¹ Ultrasound Division, ASL Roma B, Rome, Italy;
² Obstetrics Department. Umberto I Hospital, “La Sapienza” University, Rome, Italy;
³ Ultrasound Division, Ceprano Hospital, Ceprano, Italy;
⁴ Radiology Department, Umberto I Hospital, “La Sapienza” University, Rome, Italy.

(Edited by F. G.)

A placental chorioangioma is a benign vascular tumor (hamartoma) of placental origin. It is the most common tumor of the placenta, and is usually found incidentally.

Case report

A G1P0 woman was scanned for fetal growth evaluation at 31 weeks of pregnancy. Her previous ultrasonographic examinations performed elsewhere were reported to be normal.

A heterogeneous predominantly hyperechoic mass of 4 cm was seen inside the placental mass and not at the chorial plate level bulging in the amniotic cavity as usually occurs with chorioangiomas. It presented discrete vascularity. A vascular pedicle was seen showing fetal vessels waveform with a good diastolic component. Amniotic fluid volume was at lower limits for gestational age (AFI 12 cm), fetal growth was along 50 percentile but a high resistive index (0.78) with protodiastolic notch was seen in the right uterine artery. In the left side, resistances were normal (RI 0.37). Furthermore, a dilated coronary sinus was seen resulting from the drainage of a persistent left superior vena cava.

Three weeks later the patient was scanned again. Fetal growth curve declined (from 50 to 25 percentile), amniotic fluid volume was lower (AFI 10 cm).  Dimensions of the mass were the same, but vascularity looked richer. Doppler waveform was normal with high diastolic flow in the arterial vessels.

MCA PSV was 58 cm/sec that suggested no fetal anemia according to Mari curves.

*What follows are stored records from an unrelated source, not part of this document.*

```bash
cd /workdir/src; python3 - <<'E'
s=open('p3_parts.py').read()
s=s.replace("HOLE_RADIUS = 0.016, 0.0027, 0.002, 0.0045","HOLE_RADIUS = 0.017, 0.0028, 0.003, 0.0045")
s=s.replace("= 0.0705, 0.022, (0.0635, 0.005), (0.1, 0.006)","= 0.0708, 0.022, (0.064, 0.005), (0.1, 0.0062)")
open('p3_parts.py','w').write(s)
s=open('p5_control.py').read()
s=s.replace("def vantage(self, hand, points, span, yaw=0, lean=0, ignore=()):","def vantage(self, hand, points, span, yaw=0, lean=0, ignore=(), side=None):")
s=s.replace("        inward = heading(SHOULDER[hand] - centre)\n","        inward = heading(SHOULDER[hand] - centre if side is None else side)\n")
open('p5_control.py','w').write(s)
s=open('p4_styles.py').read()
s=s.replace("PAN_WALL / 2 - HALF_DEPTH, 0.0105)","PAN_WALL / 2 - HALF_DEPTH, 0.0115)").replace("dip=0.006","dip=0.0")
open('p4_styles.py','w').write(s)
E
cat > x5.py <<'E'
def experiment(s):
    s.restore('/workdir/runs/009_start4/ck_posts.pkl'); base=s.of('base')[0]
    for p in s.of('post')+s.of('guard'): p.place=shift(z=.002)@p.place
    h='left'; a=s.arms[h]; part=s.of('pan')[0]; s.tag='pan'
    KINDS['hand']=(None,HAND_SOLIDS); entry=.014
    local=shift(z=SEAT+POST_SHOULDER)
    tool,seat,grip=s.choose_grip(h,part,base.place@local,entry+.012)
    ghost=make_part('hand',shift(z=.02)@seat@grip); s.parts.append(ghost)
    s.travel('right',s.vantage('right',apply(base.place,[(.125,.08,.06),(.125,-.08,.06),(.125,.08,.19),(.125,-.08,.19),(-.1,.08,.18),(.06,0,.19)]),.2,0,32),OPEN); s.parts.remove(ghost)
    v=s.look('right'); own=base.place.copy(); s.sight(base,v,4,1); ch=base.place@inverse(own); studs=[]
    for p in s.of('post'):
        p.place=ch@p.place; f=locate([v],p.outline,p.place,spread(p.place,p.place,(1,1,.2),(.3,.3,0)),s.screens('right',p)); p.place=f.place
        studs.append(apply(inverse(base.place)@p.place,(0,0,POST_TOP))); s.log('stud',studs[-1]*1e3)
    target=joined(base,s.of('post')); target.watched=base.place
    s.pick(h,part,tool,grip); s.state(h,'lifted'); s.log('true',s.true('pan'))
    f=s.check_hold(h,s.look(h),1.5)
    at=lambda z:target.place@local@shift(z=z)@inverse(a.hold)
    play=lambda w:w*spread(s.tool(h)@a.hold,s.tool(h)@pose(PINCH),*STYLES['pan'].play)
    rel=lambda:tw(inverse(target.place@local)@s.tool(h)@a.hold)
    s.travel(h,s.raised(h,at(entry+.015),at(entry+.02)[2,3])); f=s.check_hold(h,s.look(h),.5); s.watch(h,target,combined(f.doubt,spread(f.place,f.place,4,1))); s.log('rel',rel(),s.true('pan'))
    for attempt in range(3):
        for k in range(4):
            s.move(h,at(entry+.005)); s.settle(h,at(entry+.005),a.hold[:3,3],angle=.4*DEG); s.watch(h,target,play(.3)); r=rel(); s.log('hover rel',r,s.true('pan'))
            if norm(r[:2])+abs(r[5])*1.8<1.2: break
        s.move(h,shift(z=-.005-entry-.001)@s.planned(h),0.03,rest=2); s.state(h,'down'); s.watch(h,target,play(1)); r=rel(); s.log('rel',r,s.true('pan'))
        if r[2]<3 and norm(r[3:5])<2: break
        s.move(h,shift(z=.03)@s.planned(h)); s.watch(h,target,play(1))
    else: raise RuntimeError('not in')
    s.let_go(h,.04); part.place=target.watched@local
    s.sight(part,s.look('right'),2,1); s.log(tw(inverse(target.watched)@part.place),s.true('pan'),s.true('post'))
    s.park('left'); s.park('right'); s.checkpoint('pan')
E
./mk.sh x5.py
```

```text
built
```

The patient was referred to a tertiary level center.

A magnetic resonance was also performed at 36 weeks and confirmed the ultrasonographic findings.

A female neonate of 2700 grams and Apgar score 9/9 at 1/5 min was born spontaneously at 39 weeks. She presented 2 small hemangiomas, one on the mucosa of the upper lip and the other in the vulva. A magnetic resonance was asked to search for brain hemangiomas. Postnatal echocardiography confirmed coronary sinus dilation with persistence of the left superior vena cava. No other heart anomalies were seen and there were no signs of heart overload due to chorioangioma.

Pathology of placenta confirmed our hypothesis.

Ultrasonographic images and videos show the chorioangioma, its vascular supply, Doppler of the chorioangioma and fetal and maternal vessels, dilated coronary sinus and left superior vena cava.

Images 1, 2, 3, and 4: The images show inhomogeneous hyperechoic mass of the chorioangioma.

Images 5, 6, 7, 8, 9, and 10: The images show vascular supply of the chorioangioma.

Images 11, 12, and videos 1, 2: The images show dilated coronary sinus of the heart (image 11 and videos 1, 2) and persistent superior vena cava (image 12).

Image 13: An axial T2 Haste MR image shows the chorioangioma inside the placental mass.